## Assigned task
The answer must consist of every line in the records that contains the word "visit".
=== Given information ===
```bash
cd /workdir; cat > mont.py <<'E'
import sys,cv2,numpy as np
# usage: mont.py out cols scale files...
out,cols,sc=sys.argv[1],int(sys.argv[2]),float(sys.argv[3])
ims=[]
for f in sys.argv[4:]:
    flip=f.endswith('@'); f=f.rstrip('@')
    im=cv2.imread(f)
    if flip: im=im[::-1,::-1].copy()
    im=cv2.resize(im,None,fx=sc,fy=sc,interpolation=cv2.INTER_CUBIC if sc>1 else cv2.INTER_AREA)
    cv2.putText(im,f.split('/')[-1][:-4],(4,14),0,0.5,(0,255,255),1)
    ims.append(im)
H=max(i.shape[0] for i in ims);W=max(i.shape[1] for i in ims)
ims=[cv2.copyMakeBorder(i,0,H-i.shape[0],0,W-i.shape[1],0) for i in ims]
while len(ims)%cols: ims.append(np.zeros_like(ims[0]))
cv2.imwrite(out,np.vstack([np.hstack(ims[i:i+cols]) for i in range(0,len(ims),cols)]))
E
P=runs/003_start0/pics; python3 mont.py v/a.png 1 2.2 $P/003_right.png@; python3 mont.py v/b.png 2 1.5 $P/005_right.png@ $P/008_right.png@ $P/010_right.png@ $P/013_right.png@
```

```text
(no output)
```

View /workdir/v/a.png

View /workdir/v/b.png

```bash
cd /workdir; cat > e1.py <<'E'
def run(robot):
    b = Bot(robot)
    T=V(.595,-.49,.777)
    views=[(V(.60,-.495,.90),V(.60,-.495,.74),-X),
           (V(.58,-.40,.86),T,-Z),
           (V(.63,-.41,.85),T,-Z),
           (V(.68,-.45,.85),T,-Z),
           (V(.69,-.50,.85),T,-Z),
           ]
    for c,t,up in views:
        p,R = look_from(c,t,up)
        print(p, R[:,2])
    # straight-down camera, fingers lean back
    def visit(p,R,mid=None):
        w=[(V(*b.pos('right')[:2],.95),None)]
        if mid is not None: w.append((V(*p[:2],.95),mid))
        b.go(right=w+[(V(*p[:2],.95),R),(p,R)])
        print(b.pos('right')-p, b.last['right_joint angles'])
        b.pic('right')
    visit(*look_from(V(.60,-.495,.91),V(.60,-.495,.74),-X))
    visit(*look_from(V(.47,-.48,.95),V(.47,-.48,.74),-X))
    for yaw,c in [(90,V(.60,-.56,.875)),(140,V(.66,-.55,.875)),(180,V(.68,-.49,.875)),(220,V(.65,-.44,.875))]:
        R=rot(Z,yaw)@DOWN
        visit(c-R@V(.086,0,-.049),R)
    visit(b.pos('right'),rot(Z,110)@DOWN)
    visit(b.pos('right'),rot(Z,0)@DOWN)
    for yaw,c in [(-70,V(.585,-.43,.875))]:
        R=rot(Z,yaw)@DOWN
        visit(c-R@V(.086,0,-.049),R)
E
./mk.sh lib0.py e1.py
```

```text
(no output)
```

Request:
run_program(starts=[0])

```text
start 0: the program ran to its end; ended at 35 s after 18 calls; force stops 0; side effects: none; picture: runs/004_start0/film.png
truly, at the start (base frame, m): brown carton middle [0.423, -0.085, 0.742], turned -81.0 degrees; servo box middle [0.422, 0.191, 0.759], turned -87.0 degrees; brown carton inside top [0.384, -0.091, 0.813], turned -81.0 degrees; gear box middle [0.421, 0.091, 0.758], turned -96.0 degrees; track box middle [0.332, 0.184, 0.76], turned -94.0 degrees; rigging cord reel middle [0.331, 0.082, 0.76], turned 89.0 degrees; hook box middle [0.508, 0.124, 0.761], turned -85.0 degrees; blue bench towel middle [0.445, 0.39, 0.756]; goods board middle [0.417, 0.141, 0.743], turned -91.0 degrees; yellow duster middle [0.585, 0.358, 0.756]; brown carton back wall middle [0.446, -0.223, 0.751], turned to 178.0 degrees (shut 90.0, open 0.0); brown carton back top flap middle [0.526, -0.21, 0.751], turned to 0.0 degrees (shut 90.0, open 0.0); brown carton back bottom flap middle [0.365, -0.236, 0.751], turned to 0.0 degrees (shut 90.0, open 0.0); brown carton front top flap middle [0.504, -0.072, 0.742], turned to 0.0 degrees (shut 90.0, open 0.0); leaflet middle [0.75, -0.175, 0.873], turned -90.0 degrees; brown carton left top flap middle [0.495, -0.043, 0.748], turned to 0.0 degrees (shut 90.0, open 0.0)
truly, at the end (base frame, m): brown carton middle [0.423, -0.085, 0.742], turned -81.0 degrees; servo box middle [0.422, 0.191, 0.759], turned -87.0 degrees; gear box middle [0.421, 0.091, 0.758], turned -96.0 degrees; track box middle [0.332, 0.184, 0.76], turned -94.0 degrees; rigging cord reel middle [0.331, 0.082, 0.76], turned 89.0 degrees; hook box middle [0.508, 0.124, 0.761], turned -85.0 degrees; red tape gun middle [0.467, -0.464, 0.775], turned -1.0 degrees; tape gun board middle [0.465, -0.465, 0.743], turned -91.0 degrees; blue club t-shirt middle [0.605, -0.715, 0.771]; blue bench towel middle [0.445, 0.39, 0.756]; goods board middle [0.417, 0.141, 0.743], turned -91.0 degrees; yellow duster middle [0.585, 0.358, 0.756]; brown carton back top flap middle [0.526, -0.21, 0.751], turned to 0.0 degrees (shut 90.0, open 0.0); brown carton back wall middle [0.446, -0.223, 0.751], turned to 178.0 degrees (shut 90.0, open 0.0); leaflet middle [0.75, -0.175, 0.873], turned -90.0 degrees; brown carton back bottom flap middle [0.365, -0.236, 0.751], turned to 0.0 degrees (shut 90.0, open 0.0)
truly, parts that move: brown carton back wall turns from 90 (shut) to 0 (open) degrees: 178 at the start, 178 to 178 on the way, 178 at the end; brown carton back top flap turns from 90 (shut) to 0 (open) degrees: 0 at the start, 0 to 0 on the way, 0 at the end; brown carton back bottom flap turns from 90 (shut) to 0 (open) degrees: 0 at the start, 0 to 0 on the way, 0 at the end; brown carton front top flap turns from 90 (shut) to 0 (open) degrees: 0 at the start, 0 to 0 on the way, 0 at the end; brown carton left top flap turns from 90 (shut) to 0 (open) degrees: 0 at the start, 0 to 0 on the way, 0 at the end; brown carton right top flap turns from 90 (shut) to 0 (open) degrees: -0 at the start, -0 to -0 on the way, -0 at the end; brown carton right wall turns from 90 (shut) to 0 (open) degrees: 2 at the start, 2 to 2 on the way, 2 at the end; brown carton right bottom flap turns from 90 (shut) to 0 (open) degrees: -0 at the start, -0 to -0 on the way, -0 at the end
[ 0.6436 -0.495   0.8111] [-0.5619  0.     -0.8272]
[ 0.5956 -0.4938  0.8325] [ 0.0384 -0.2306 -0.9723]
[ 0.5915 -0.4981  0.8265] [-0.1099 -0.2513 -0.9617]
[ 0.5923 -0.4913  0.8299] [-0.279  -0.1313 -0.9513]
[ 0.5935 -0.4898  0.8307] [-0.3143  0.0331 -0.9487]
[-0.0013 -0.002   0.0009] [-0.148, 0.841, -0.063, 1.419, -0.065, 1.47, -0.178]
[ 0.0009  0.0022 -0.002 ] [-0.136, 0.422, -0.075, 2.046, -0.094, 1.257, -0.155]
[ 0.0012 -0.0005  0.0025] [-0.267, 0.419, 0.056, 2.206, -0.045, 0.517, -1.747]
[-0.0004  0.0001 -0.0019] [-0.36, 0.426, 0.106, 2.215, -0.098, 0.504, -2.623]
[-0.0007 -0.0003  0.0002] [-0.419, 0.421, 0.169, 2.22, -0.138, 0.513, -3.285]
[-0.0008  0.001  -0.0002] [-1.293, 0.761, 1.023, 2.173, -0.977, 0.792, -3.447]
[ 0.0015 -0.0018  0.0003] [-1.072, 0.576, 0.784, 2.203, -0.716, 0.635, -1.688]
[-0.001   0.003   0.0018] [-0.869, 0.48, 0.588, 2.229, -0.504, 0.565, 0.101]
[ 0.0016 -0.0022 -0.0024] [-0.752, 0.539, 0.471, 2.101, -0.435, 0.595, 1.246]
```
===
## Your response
    def visit(p,R,mid=None):
    visit(*look_from(V(.60,-.495,.91),V(.60,-.495,.74),-X))
    visit(*look_from(V(.47,-.48,.95),V(.47,-.48,.74),-X))
        visit(c-R@V(.086,0,-.049),R)
    visit(b.pos('right'),rot(Z,110)@DOWN)
    visit(b.pos('right'),rot(Z,0)@DOWN)
        visit(c-R@V(.086,0,-.049),R)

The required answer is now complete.